Playbook

Overview

Playbook is a web application available for installation on Manager nodes. Playbook allows you to create a Detection Playbook, which itself consists of individual Plays. These Plays are fully self-contained and describe the different aspects around a particular detection strategy.

https://user-images.githubusercontent.com/1659467/87230271-c5cb0880-c37c-11ea-8a36-24cabf137ed2.png

The key components of a Play are:

  1. Objective and context - what exactly are we trying to detect and why?

  2. What are the follow-up actions required to validate and/or remediate when results are seen?

  3. The actual query needed to implement the Play’s objective. In our case, the ElastAlert / Elasticsearch configuration.

Any results from a Play (low, medium, high, critical severity) are available to view within Dashboards, Hunt, or Kibana. High or critical severity results from a Play will generate an Alert within the Security Onion Console Alerts interface.
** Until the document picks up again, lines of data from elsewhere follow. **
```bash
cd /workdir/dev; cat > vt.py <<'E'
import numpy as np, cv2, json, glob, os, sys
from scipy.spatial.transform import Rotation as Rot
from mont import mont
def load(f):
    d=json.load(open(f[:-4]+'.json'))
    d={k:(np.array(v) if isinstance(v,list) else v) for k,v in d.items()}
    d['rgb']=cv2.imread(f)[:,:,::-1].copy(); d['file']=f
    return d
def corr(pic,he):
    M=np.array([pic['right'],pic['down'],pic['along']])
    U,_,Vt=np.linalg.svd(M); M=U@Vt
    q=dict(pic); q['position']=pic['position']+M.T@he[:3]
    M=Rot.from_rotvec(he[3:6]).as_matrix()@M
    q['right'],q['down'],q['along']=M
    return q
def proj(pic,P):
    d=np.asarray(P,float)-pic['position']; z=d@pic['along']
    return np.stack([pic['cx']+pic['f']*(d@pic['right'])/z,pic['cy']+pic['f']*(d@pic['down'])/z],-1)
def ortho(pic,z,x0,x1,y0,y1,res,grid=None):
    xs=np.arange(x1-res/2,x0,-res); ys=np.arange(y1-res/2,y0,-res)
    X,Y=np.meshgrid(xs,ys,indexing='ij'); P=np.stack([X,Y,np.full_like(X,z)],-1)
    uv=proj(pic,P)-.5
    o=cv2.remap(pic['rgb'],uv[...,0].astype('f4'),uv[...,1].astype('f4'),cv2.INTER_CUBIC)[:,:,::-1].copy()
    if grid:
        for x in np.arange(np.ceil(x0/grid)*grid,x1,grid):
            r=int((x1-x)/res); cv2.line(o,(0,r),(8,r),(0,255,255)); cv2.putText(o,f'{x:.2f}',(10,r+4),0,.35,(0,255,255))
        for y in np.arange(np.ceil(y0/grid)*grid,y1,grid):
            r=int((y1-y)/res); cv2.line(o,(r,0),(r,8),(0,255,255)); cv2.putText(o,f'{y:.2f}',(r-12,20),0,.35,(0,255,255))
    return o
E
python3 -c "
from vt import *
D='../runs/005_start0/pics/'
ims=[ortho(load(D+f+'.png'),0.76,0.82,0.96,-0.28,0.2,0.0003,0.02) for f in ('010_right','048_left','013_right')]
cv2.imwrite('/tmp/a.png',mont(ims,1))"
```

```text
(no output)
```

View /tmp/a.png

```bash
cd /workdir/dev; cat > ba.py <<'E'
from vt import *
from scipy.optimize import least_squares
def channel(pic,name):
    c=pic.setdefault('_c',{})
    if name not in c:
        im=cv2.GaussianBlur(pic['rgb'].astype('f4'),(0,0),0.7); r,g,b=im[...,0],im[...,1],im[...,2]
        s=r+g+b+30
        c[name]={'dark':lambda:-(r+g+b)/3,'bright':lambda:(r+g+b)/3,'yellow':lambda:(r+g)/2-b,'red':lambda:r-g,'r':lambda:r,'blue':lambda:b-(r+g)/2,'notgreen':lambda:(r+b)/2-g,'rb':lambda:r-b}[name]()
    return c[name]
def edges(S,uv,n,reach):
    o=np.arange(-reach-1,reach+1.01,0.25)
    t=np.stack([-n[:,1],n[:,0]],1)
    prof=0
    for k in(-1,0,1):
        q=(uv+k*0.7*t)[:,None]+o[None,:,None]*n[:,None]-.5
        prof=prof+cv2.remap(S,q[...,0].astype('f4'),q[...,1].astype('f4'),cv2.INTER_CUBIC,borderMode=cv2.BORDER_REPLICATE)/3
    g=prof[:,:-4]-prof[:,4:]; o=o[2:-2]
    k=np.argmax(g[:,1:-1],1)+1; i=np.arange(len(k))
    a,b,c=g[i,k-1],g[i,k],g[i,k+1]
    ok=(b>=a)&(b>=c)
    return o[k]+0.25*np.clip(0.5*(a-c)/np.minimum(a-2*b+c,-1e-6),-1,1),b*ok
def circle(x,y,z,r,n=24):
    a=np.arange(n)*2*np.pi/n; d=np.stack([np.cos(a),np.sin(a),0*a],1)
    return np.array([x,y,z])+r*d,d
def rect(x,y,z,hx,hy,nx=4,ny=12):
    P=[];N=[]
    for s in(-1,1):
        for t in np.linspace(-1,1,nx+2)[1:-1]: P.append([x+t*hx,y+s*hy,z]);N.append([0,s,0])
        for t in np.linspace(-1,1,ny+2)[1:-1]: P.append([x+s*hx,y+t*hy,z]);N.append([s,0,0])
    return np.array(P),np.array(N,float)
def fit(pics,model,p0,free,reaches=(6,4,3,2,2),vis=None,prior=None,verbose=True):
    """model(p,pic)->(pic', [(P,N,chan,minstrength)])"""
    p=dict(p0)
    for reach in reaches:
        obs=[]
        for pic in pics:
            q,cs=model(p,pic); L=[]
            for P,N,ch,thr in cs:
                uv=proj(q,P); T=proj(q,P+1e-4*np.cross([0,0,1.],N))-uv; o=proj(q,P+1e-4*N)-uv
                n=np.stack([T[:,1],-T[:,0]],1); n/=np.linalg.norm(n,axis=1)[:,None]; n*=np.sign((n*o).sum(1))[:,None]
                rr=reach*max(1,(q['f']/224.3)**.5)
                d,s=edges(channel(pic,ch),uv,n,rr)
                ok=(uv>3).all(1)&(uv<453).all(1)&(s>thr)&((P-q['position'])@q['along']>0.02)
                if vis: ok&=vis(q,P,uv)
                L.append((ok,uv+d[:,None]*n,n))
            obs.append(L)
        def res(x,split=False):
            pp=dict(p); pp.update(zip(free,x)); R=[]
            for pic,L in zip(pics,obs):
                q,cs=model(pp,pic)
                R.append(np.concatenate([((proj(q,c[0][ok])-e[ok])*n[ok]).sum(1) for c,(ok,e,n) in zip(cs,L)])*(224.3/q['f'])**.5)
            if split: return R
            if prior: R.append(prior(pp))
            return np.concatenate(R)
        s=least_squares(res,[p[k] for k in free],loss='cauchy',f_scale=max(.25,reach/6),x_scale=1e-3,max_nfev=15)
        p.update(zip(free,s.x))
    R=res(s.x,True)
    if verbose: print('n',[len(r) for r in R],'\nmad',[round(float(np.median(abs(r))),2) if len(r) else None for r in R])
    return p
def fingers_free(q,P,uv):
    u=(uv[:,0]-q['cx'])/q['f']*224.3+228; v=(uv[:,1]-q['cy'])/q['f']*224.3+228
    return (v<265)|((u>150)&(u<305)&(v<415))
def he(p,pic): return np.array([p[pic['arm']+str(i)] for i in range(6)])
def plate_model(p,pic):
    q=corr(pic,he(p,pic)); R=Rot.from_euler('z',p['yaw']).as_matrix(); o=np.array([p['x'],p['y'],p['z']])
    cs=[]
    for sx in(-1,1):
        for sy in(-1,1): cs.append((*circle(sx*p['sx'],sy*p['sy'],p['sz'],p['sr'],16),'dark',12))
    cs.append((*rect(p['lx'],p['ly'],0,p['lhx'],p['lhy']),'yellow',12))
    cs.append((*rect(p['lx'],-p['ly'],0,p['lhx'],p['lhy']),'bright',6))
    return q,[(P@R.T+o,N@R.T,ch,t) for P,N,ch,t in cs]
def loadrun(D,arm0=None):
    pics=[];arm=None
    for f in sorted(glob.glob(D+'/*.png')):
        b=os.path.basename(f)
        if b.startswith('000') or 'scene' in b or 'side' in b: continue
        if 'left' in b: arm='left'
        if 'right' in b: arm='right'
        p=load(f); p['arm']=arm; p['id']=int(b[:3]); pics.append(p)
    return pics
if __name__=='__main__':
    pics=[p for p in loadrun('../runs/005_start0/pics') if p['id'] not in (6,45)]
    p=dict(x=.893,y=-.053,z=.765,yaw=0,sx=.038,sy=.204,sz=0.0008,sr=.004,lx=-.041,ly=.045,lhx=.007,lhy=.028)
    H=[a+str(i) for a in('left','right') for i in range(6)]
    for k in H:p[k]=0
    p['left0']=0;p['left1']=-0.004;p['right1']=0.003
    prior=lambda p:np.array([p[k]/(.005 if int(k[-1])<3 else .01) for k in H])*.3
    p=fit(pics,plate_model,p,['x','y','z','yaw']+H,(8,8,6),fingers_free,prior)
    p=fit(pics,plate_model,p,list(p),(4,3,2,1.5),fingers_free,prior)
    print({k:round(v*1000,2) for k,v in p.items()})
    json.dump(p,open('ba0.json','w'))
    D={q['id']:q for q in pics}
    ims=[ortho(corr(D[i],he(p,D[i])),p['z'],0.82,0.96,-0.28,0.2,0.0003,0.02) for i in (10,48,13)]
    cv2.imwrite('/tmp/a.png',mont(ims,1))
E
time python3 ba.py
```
The final piece to Playbook is automation. Once a Play is made active, the following happens:

Getting Started

You can access Playbook by logging into Security Onion Console (SOC) and clicking the Playbook link. You will see over 500 plays already created that have been imported from the Sigma Community repostory of rules at https://github.com/Neo23x0/sigma/tree/master/rules.

Creating a new Play

Plays are based on Sigma rules - from https://github.com/Neo23x0/sigma:

Sigma is a generic and open signature format that allows you to describe relevant log events in a straightforward manner. The rule format is very flexible, easy to write and applicable to any type of log file. The main purpose of this project is to provide a structured form in which researchers or analysts can describe their once developed detection methods and make them shareable with others.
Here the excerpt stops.